And, you know, I think that it, you go to Disney Plus, you go to HBO Max.
There's just a higher expected baseline of what you can find there.
It's just much, it just seems to be more thoughtful and deliberate than the kind of things that they're putting on there.
And so, you know, it's also just, I think, an example of, you know, it gets a glossier sheen and is,
talked about more because it's a tech company but you know businesses make bad decisions and
kind of hurt themselves all the time they've been doing it for centuries i mean they're this is a
company where they have it's something like uh you know they they have probably a hundred million
more subscribers than actually show up in their numbers and in their bank accounts because
everybody shares passwords they're going to crack down on that uh you know that i
use my parents' Netflix account, so I will have to pony up or not. Maybe I won't. But
they're also, you know, it came out this week that they're spending $30 million an episode on
Stranger Things. And that's, it's one of their biggest shows. I guess it makes sense to double
down. But if you're talking about losing money and it comes after you're spending $30 million
an episode on one show when you offer, you know, hundreds of different options, maybe they need
to reconsider some of, some of their budgeting. And so, you know, I think that there is a
path forward for the company, but they just have to, you know, everything right now for the past,
and this is a lot of the tech companies, a lot of the venture capital backed companies,
everything is just more. Give everybody more of everything and just dump more money in,
build more programming, and people will stick around. And I think we're seeing that
with media companies and substack and with Netflix and some of these other subscription companies
that people actually would like a little bit more editorial judgment and these companies
to make more choices for them and focus on a few things doing well rather than a million
things poorly.
Well, I am very excited for our last segment here, not worth your time, our new segment
where we talk about the thing that we all agreed wasn't worth talking about.
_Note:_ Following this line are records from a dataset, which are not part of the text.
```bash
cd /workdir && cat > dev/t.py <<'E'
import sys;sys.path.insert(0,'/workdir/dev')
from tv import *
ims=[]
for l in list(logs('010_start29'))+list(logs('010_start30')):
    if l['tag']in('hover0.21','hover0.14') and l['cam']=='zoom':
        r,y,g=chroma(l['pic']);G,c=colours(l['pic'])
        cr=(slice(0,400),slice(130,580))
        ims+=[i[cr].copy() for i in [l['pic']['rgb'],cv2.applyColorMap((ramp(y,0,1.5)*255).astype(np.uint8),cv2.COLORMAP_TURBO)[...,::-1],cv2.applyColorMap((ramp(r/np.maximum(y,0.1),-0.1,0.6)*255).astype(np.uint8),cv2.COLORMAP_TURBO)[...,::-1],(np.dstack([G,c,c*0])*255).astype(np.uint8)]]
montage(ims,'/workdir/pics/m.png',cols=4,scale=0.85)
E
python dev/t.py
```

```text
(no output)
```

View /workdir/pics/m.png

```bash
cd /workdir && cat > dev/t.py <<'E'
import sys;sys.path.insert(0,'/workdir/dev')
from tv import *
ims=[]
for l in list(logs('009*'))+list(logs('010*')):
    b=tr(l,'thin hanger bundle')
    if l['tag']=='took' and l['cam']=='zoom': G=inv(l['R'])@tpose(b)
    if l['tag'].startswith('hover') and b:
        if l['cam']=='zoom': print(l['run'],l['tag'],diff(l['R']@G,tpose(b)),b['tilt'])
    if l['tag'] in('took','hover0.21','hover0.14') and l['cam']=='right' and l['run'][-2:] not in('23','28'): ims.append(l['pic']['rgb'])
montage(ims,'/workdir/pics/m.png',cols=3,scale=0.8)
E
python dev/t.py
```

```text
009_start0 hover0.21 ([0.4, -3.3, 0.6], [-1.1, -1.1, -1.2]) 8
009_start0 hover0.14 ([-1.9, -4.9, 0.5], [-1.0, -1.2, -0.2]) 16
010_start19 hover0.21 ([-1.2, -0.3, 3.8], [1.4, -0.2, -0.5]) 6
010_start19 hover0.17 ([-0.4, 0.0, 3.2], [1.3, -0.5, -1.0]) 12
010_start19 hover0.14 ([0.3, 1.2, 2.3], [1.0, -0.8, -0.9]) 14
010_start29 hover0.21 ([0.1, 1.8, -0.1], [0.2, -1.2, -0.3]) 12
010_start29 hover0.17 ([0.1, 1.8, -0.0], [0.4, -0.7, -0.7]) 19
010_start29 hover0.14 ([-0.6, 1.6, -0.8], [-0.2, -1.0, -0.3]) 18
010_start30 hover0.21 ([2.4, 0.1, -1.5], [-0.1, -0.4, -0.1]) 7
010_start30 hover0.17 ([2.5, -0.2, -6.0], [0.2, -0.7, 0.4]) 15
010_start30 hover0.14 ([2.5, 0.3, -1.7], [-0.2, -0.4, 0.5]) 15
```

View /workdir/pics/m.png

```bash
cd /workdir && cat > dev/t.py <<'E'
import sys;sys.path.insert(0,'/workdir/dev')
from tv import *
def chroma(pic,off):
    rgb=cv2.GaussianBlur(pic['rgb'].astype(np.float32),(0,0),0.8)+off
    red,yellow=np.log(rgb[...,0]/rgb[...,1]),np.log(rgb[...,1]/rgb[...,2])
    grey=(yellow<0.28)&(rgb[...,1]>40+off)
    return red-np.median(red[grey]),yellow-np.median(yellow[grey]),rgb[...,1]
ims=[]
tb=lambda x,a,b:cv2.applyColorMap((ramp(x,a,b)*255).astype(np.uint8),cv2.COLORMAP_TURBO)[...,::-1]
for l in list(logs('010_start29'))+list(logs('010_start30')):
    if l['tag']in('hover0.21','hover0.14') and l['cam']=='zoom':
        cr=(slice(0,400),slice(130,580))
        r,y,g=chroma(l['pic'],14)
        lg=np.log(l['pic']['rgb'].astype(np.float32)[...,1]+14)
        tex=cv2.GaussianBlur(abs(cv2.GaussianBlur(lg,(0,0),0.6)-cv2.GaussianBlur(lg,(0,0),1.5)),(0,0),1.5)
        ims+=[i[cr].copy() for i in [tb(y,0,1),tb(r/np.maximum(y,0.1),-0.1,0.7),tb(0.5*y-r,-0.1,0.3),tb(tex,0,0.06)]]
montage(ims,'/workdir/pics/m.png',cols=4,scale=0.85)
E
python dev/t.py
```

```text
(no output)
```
And this week, I don't think it'll come as a surprise to listeners that the topic is
Kevin McCarthy's big lie.
So to fill you in on what's gone on, a news story came out saying that Kevin McCarthy
had said that he would talk to President Trump and encourage him to resign.
Kevin McCarthy comes out and says that that is false.
His spokesperson said that he had never said that he would call on President Trump.
Trump to resign and that this was, you know, the liberal news and yada, yada, yada.
And then an audio recording comes out of Kevin McCarthy saying that he would call the president
and encourage him to resign. Direct contradiction. Not a lot of wiggle room there.
The question is, does it matter? And so I don't think it was worth our time to do a whole segment
on this until we decide whether it matters, whether it matters right now, whether it matters
a year from now when Kevin McCarthy is potentially probably up for the speakership. And I think
no. Jonah. Yes, I, so I was not part of the conversation that put this in the not worth your
time category. I would have argued against it, I think, because I think, first of all,
it's schadenfreudeastic. You know, put aside all the other political considerations.
It is just fun to see, you know, as I put it on Twitter last night, the great scandal of Kevin McCarthy privately saying the right and moral thing and being exposed for it.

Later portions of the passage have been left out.